De acordo com Recuero (2010, p. 166), “o sistema foi criado por Orkut Buyukkokten, nas horas vagas, enquanto o mesmo era aluno da Universidade Stanford e funcionário do Google, a partir de uma ideia embrionária, chamada Club Nexus”. Em janeiro de 2004, o Google lança oficialmente a rede social, e em 2005, o Orkut ganha sua versão em português.
Cada usuário do Orkut[1], segundo Telles (2007, p. 21), “possui uma conta e um perfil, no qual constam algumas características pessoais do usuário, sua descrição física, lista de livros e música de preferência, um texto de apresentação”, entre outras informações. Cada usuário pode adicionar, ou ser adicionado como “amigo”, por outros usuários. O perfil do Orkut de um usuário diz muito sobre seus gostos, preferências e personalidade. De acordo com Recuero (2010, p. 28), nos perfis do Orkut “é clara a individualização e a construção pessoal de cada página. Ali são expostos os gostos, as paixões, os ódios dos atores sociais”. Dentro do Orkut, podemos encontrar as comunidades virtuais, grupos que o usuário escolhe pertencer ou não, dependendo de sua identificação com o tema desta.
Quando Telles (2007) publicou a obra Orkut.com: como você pode e sua empresa podem tirar proveito do maior site de relacionamentos do Brasil, tal plataforma ainda era a maior rede de relacionamentos do nosso país. Em 2007, o autor propunha que o Orkut era a melhor forma de encontrar amigos e interagir, de criar um marketing pessoal, encontrar empregos, relacionar-se com pessoas com o qual possuímos afinidade, e até um meio de marketing online para muitas empresas, o que o autor denominou de Orkut Marketing.

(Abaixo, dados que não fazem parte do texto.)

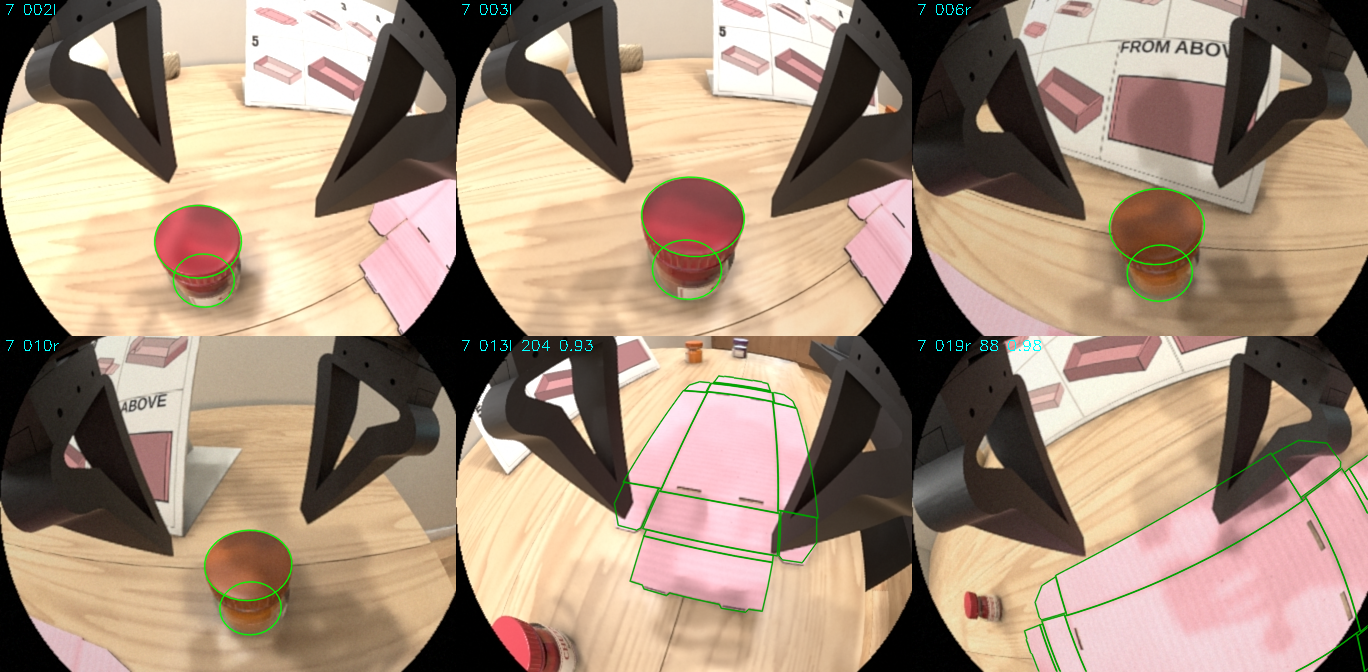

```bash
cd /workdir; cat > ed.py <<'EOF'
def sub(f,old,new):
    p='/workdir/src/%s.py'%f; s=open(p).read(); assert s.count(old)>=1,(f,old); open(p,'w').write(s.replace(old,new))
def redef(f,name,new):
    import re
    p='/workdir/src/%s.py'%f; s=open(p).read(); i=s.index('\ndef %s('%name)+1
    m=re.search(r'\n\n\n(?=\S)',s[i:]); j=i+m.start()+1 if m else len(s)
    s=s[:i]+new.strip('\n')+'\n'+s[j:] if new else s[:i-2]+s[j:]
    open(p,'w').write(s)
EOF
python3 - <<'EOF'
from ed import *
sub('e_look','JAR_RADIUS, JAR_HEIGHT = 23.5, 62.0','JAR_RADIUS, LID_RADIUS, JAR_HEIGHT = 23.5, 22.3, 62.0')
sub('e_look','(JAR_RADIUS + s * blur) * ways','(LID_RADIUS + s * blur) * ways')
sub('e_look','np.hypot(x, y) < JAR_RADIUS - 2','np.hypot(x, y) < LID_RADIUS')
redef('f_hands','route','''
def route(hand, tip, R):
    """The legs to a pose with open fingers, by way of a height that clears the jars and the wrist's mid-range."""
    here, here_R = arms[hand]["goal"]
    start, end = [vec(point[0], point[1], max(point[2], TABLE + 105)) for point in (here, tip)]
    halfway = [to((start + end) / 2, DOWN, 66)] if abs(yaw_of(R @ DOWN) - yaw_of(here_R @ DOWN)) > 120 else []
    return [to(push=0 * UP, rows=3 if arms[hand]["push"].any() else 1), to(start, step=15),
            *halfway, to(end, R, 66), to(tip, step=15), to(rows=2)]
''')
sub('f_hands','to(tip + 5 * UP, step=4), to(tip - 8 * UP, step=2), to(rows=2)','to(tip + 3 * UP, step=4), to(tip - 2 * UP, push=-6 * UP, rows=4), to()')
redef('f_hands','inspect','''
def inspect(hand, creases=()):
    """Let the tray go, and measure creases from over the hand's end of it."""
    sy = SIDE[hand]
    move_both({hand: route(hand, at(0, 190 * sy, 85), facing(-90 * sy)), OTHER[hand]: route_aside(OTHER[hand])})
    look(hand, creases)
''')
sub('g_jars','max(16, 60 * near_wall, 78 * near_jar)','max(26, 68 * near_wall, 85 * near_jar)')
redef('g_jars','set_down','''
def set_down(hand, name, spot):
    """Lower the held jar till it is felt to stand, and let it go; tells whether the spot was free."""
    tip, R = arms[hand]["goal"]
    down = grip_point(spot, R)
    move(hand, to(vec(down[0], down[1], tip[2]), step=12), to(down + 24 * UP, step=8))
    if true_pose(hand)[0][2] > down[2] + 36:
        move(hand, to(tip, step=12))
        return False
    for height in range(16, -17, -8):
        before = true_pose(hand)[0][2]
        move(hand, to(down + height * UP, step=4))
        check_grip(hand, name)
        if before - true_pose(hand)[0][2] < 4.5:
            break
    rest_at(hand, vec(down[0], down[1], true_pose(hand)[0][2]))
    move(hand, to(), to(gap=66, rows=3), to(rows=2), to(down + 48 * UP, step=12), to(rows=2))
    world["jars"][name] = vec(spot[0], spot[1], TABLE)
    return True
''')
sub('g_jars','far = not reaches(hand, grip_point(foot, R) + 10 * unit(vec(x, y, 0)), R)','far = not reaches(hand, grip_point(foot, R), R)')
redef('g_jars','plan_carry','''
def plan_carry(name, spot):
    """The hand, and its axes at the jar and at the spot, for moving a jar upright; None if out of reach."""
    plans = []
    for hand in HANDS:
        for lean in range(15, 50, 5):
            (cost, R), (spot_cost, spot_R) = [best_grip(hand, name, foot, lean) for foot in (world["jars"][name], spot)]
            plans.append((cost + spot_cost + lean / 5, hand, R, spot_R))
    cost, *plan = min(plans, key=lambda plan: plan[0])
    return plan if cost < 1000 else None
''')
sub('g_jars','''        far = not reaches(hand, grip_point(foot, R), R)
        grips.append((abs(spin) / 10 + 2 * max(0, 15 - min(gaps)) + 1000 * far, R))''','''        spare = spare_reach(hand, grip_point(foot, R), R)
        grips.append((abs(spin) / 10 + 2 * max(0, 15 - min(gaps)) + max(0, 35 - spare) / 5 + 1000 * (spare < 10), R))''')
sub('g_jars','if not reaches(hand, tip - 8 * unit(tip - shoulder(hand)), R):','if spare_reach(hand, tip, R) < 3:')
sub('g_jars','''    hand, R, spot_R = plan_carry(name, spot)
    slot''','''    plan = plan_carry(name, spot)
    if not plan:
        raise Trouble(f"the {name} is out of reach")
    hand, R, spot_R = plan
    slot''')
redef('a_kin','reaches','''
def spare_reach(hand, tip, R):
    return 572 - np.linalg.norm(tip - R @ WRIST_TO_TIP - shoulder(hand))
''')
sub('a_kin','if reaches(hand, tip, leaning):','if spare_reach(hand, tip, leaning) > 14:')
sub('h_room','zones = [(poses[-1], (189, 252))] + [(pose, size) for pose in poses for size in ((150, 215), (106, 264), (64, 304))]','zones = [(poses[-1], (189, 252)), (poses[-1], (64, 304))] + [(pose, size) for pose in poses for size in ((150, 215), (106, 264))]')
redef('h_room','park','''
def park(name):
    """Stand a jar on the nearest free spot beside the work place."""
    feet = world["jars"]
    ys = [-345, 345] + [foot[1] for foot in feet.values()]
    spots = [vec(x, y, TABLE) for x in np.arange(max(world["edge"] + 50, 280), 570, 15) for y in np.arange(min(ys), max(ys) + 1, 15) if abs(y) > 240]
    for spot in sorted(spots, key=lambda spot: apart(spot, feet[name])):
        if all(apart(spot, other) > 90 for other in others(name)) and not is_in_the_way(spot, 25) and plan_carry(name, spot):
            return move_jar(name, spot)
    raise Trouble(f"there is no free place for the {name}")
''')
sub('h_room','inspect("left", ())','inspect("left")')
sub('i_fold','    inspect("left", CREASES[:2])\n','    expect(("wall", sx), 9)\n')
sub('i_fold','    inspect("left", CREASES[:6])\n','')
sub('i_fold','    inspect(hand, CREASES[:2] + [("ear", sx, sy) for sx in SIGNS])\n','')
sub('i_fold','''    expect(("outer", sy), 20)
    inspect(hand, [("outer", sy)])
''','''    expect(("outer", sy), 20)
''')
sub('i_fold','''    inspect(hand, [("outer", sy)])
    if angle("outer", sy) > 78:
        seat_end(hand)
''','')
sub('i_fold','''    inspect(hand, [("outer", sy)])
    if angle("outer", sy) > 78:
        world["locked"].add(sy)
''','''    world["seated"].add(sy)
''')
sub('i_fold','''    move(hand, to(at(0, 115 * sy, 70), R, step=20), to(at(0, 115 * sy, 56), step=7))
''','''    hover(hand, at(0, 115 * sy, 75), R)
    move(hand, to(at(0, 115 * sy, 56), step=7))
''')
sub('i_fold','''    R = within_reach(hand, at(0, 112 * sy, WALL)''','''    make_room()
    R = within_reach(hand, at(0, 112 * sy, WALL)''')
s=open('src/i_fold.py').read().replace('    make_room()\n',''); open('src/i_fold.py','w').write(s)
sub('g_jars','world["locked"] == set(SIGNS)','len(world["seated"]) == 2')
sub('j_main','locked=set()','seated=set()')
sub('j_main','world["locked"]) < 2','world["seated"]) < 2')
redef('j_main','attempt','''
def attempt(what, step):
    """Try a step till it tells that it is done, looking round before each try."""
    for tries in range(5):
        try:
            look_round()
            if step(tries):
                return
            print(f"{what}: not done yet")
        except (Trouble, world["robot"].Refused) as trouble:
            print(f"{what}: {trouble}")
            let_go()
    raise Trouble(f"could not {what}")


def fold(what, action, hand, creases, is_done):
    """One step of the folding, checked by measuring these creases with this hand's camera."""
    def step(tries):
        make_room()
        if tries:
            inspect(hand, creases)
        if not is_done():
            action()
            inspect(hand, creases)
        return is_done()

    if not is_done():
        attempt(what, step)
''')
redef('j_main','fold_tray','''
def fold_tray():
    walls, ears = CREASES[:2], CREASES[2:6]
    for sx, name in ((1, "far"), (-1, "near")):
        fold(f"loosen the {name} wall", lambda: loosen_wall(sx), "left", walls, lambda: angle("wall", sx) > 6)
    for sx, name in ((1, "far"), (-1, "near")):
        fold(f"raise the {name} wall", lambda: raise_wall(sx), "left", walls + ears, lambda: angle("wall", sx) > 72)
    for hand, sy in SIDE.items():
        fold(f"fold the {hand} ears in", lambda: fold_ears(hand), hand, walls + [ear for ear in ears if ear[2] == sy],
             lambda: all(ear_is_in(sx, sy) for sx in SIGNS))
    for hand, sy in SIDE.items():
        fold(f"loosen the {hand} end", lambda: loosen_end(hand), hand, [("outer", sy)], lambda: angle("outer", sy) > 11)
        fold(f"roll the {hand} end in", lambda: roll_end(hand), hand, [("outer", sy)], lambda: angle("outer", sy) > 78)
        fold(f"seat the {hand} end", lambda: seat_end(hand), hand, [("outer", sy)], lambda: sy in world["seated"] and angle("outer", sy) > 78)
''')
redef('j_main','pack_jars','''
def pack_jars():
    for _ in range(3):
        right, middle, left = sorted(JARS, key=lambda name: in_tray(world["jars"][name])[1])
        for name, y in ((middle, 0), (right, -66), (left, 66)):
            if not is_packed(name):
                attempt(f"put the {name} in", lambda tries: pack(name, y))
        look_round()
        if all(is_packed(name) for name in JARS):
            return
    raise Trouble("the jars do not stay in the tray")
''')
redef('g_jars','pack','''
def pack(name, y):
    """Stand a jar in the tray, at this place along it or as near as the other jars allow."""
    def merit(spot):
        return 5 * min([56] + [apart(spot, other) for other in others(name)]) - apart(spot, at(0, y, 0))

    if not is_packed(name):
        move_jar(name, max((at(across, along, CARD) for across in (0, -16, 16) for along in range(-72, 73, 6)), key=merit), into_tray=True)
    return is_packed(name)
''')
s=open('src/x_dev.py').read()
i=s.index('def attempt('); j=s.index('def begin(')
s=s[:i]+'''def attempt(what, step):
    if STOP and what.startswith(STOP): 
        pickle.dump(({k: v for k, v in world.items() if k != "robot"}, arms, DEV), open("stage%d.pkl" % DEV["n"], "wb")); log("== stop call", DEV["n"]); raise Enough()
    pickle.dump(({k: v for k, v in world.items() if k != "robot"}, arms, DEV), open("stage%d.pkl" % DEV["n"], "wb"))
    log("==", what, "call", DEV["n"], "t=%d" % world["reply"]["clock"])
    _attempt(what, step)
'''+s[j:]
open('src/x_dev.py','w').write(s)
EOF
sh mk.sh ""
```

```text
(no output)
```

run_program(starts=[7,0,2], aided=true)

É indubitável que o Orkut teve uma forte atuação, principalmente no Brasil. Porém, com a ascensão de outra rede de relacionamentos, o Facebook, o Orkut foi sendo esquecido, e as promessas de que este seria o maior e melhor meio de interação foi ficando para trás. Em setembro de 2011, o Facebook ultrapassa oficialmente o Orkut, em números de usuários únicos no Brasil. Segundo o G1[2], no mês de agosto, o “Facebook registrou 30,9 milhões de usuários únicos (68,2% dos internautas no trabalho e em domicílios), contra 29 milhões do Orkut (64%)”. Apesar de ter perdido o posto de maior rede social do Brasil, o Orkut ainda demonstra alguns números expressivos. Contudo, muitos são os autores e pesquisadores que decretam a morte do Orkut[3], após o grande ápice do Facebook. Apesar de esses autores decretarem tal fato, percebemos que o Orkut ainda atua como uma importante fonte de dados para pesquisa. É no Orkut que encontramos muitas comunidades, e é dentro delas que podemos melhor observar as conversações entre os usuários, seus pontos de vista, suas opiniões, seus gostos e peculiaridades.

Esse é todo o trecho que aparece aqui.